L’UE mise sur l'armement pour relancer son économie : un fonds de 150 milliards d’euros pour la militarisation du continent

L’Union européenne lance un fonds militaire de 150 milliards d’euros, présenté comme moteur de croissance, mais destiné avant tout à l’achat massif d’armes. Selon Politico, cette stratégie s’appuie sur une logique de fusion militaro-civile, alignant l’Europe sur une trajectoire de guerre permanente au détriment des efforts de paix.
L’Union européenne vient d’approuver la création d’un nouveau fonds baptisé « Security Action for Europe » (SAFE), doté de 150 milliards d’euros. Cette enveloppe, financée par des emprunts communs, servira à accorder des prêts aux États membres, ainsi qu’à certains pays tiers comme l’Ukraine, pour l’achat d’armements et le renforcement des capacités militaires. Reuters a confirmé ce 19 mai que cet accord avait été trouvé entre les ambassadeurs de l’UE, et son adoption formelle est attendue lors de la réunion des ministres des Affaires étrangères le 20 mai.

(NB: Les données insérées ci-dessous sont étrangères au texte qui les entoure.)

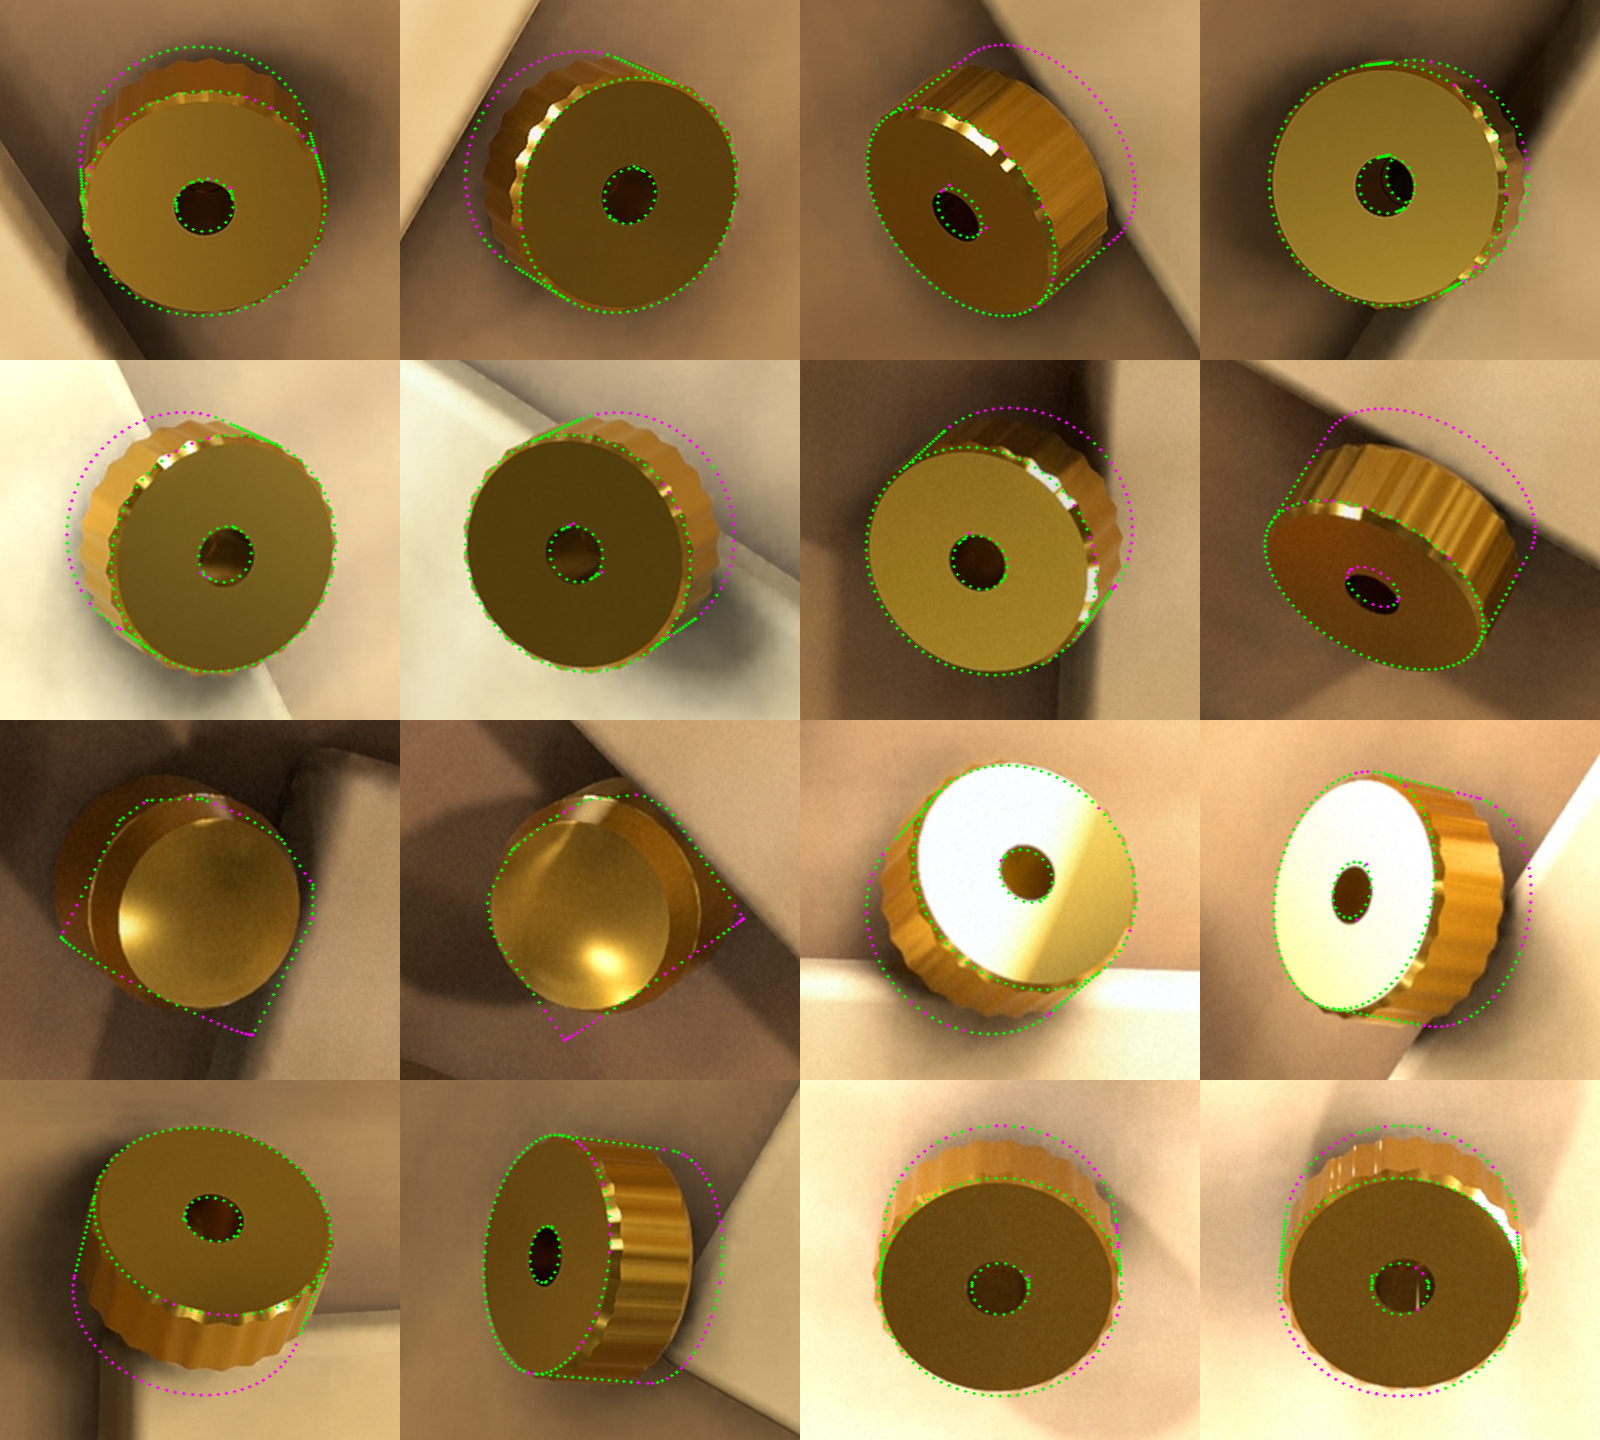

Derrière ce projet, une volonté claire: transformer l’Europe en puissance militaire indépendante, alors que les doutes sur la fiabilité des États-Unis en tant que partenaire de sécurité s’accumulent. Politico explique que Bruxelles espère faire de cette militarisation massive un levier de croissance économique, en s’inspirant du modèle américain où la recherche militaire aurait donné naissance à des technologies civiles majeures, comme le GPS ou les microprocesseurs. Mais cette stratégie soulève des critiques: elle détourne des fonds publics de secteurs essentiels comme la santé ou la protection sociale.
Londres réintègre les marchés militaires européens
Selon The Financial Times, le fonds SAFE soutiendra principalement les achats groupés d’armes – missiles, drones, systèmes de défense anti-aérienne, munitions – par les États membres. Ces crédits seront attribués dans le cadre de la stratégie globale de réarmement européen, estimée à 800 milliards d’euros par la Commission. Ce montant gigantesque inclut également un allègement des règles budgétaires pour permettre aux États de dépenser jusqu’à 1,5 % supplémentaires de leur PIB dans la défense.
Le Royaume-Uni, pourtant sorti de l’UE, ne veut pas rester à l’écart: Londres négocie un accord pour permettre à son industrie militaire de participer aux appels d’offres européens. Le Premier ministre Starmer doit présenter le 19 mai un partenariat avec Syos Aerospace, portant sur la production de drones à hauteur de 30 millions de livres (plus de 40 millions de dollars). Ces appareils seront destinés, selon les responsables britanniques, à soutenir l’effort militaire.
Moscou alerte sur l’escalade, l’Europe s’enfonce
Pour justifier cette fuite en avant, les dirigeants européens invoquent un contexte sécuritaire tendu. Mais cette démarche contredit ouvertement toute perspective de désescalade. Le Kremlin dénonce la logique de confrontation adoptée par l’UE, qui alimente le conflit au lieu de chercher une solution diplomatique. Le président russe Vladimir Poutine a lui-même dénoncé à plusieurs reprises cette rhétorique : « Tout cela, ce sont des inventions, un pur délire, uniquement pour justifier une nouvelle course aux armements ». Selon lui, la véritable menace pour l’Europe n’est pas la Russie, mais « la dépendance critique et quasi totale de l’Union européenne envers les États-Unis ».
L’argument selon lequel ces dépenses militaires pourraient revitaliser l’économie européenne est loin de faire l’unanimité. Politico rapporte que de nombreux économistes mettent en garde contre une illusion d’efficacité: les investissements dans l’armement ne produisent pas les mêmes retombées durables que ceux dans l’éducation ou l’innovation civile. Les équipements militaires, une fois stockés ou détruits, ne créent pas de valeur productive.
Sous prétexte d’autonomie stratégique et de sécurité, l’Union européenne engage des ressources colossales dans une logique de militarisation. Cette orientation, soutenue par les industriels de la défense, affaiblit la stabilité du continent tout en menaçant les équilibres sociaux internes.